Damit bleibt die Würzburger Formation, die sich immernoch einer Webpräsenz verweigert, für mich weiterhin mysteriös. Augenzeugen wussten aber von einer gut eingespielten, psychedelisch angehauchten Instrumentalband zu berichten. Gerne habe man improvisiert. Dazu eine komplett gejammte Zugabe, begeisterte Leute in der ersten Reihe sowie „übelst abgefahrene Spacesounds“, für die sich der Psychedelic Network-Guru und H20’s finest verantwortlich zeigt. Weitere, nicht ganz unbekannte Gesichter, darf man in der schönen Fotoreihe von music-on-net.photography gerne selbst ausfindig machen. Das nächste Mal dann besser pünktlich sein…

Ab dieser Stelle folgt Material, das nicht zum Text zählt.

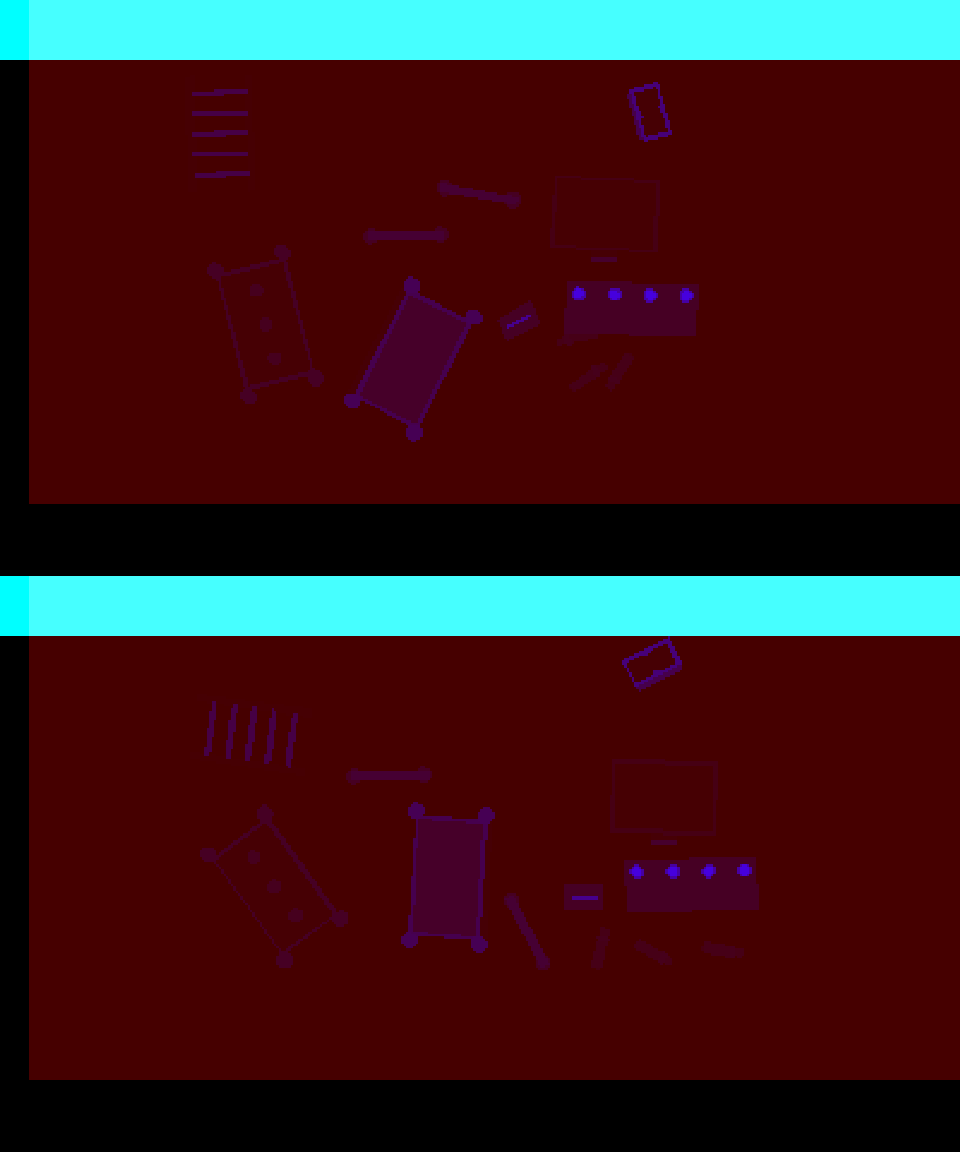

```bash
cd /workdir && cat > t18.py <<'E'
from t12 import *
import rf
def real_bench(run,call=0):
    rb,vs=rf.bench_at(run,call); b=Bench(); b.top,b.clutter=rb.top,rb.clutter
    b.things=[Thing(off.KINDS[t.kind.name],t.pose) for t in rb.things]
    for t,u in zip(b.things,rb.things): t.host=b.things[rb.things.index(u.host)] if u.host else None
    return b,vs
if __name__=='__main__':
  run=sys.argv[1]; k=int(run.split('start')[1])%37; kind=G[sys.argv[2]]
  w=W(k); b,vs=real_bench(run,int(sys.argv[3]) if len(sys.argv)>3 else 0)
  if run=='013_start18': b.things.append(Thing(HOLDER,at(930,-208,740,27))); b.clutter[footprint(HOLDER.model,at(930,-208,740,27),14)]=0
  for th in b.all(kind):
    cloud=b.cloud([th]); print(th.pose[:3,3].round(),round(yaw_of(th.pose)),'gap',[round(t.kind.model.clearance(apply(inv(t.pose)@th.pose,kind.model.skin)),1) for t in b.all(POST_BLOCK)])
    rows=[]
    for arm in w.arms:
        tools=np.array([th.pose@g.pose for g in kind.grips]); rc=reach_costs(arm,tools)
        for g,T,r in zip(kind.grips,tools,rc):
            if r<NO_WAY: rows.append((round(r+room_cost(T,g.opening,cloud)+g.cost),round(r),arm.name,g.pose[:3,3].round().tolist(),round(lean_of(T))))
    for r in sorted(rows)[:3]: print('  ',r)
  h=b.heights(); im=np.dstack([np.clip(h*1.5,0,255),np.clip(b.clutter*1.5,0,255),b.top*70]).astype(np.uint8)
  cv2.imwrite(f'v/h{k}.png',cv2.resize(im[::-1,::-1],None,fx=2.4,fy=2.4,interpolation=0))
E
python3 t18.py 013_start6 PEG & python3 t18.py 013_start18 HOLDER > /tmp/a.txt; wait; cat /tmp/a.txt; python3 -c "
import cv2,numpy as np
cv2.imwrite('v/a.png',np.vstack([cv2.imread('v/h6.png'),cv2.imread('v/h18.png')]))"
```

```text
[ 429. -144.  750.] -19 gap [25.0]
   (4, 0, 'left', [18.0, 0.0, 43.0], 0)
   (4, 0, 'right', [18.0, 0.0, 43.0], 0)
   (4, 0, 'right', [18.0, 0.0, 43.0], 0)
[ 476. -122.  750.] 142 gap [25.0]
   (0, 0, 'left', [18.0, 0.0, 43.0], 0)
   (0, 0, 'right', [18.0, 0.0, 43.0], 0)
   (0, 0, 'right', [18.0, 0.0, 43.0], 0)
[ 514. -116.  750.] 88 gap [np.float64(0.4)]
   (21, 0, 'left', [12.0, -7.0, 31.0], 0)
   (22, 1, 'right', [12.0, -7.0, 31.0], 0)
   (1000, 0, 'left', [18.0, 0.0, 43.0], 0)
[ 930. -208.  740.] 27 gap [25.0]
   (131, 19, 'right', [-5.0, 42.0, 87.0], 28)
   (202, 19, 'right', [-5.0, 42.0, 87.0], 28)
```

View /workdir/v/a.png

Und wer ist alles am Start? Ein erster Blick in die Posthalle lässt einen vergnügt schmunzeln. Denn hat man einen einigermaßen guten Überblick über die hiesige Band-, Musiker-, und Konzertszene, findet sich so mancher bekannte Charakterkopf unter den schätzungsweise 300 bis 400 Besuchern. Da stehen die Hardcore- und Black-Metal-Kiddies in trauter Einigkeit neben den gestandenen, alteingesessenen Kuttenträgern, um gemeinsam den ausufernden Klangteppichen der Headlinerbands zu lauschen. Und auch die Black Sabbath– und Led Zeppelin-Shirts (die letzten Jahre eher priviligierten H&M-Kunden vorbehalten) werden endlich wieder mit Stolz getragen. Das, was böse Zungen als Altherrenrock bezeichnen, ist immernoch schwer in Mode.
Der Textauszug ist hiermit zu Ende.